Une tribune parfaite pour la communication sur les réseaux sociaux, peut-être encore pour quelques années... avant que le défilé ne devienne la caricature de lui-même...
Et nous pourrions aussi parler des adeptes du nouveau chic "casual" ou encore des aficionados du sur-mesure avec, au sommet de la pyramide, les amateurs de Bespoke tailoring (avec ses différentes écoles) dont les rangs, autrefois très confidentiels, ne cessent de grossir.
En clair, et au risque de décevoir les marketeurs en manque de segmentations claires, les hommes composant la nouvelle génération d'amateurs de style classique sont d'une diversité inouïe et ne peuvent raisonnablement se réduire en quelques segments.
Ils possèdent en outre des goûts de plus en plus affirmés (et raffinés) et sont de plus en plus éduqués en matière de style personnel quel que soit leur âge et quels que soient leurs moyens (ou presque).
L'élégance masculine classique concerne donc bien désormais toutes les générations d'hommes, ce qui est un fait totalement nouveau.

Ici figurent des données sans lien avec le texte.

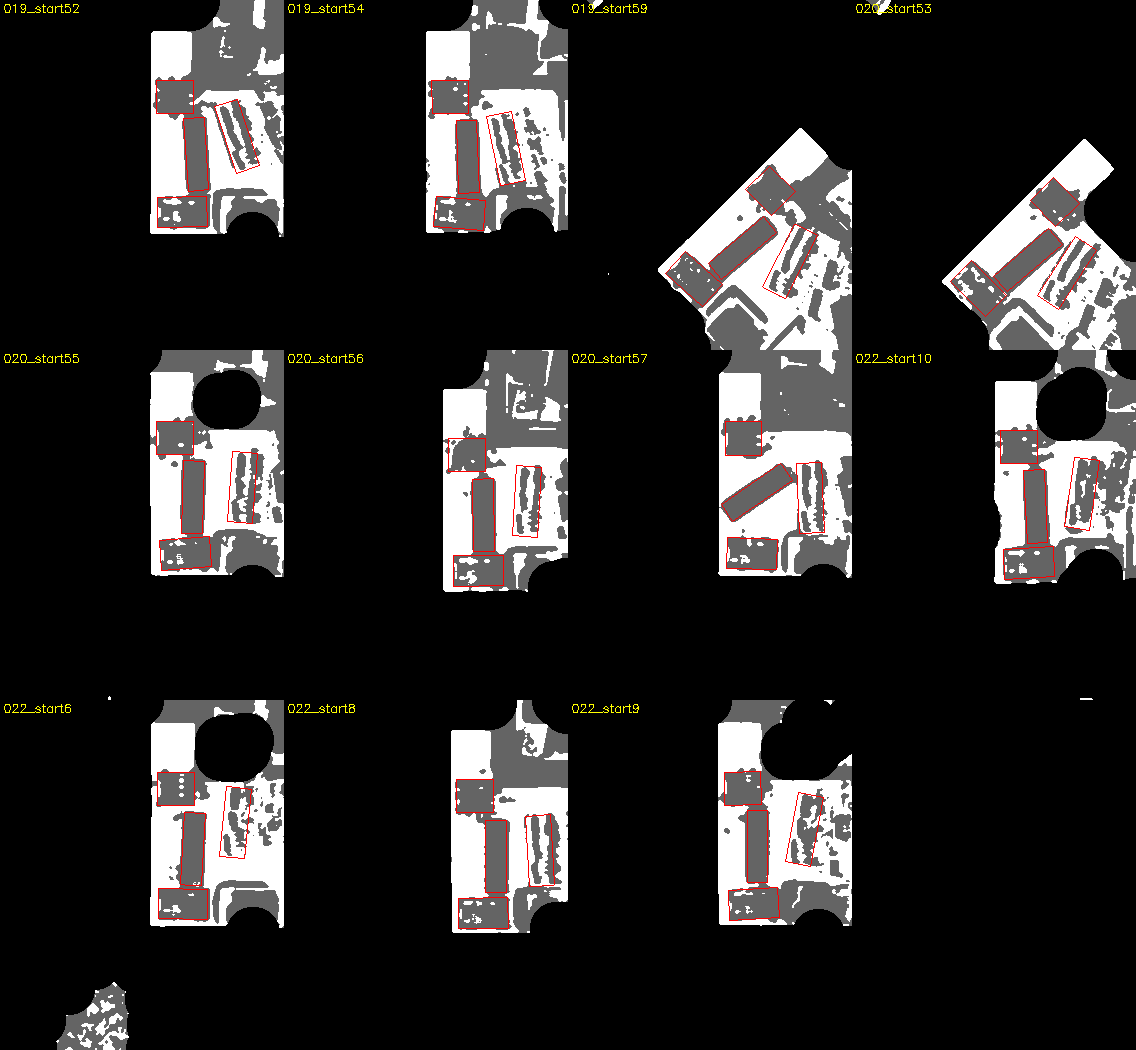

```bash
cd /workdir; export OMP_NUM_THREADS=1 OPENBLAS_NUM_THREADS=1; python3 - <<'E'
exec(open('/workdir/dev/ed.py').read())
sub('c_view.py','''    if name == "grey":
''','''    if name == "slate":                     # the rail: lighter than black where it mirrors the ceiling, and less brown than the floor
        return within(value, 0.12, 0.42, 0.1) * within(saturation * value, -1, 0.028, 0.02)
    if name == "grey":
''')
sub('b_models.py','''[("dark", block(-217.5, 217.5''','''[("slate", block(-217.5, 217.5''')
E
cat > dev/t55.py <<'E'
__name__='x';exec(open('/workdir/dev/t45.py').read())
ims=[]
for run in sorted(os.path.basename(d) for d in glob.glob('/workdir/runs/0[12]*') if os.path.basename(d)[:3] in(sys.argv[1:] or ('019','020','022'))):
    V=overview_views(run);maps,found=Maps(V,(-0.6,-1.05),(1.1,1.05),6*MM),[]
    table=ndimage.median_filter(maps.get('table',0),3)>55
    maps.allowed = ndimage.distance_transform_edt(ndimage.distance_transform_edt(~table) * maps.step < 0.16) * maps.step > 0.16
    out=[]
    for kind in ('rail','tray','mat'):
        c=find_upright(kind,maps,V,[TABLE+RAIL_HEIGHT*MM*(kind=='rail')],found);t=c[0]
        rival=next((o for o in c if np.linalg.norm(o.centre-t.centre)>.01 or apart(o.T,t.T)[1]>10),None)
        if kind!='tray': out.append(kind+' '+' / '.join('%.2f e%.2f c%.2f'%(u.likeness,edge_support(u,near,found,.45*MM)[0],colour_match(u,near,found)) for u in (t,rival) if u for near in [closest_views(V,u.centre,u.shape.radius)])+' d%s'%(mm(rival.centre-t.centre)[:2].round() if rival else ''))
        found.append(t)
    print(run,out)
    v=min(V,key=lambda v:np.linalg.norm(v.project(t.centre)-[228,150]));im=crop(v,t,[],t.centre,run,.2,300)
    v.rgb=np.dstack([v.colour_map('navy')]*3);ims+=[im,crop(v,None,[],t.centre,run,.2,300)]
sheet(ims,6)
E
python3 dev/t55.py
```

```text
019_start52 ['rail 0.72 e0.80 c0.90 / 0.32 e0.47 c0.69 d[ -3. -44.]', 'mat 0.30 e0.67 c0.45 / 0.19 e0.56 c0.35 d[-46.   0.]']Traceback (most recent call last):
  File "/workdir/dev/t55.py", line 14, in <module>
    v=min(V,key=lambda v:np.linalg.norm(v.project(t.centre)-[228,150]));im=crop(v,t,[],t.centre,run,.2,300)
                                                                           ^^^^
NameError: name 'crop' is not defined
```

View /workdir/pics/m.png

Et même si cela représente sans doute un sacré casse-tête pour les services de communication des acteurs du secteur, spécialement à une époque où les hommes, mieux éduqués, se recentrent vers le produit au détriment des marques, il est tout de même fort réjouissant d'être les témoins (et les animateurs parmi beaucoup d'autres) d'un mouvement dont le propos est sans doute beaucoup plus urgent et beaucoup plus important que celui, somme toute assez trivial, du simple fait vestimentaire masculin.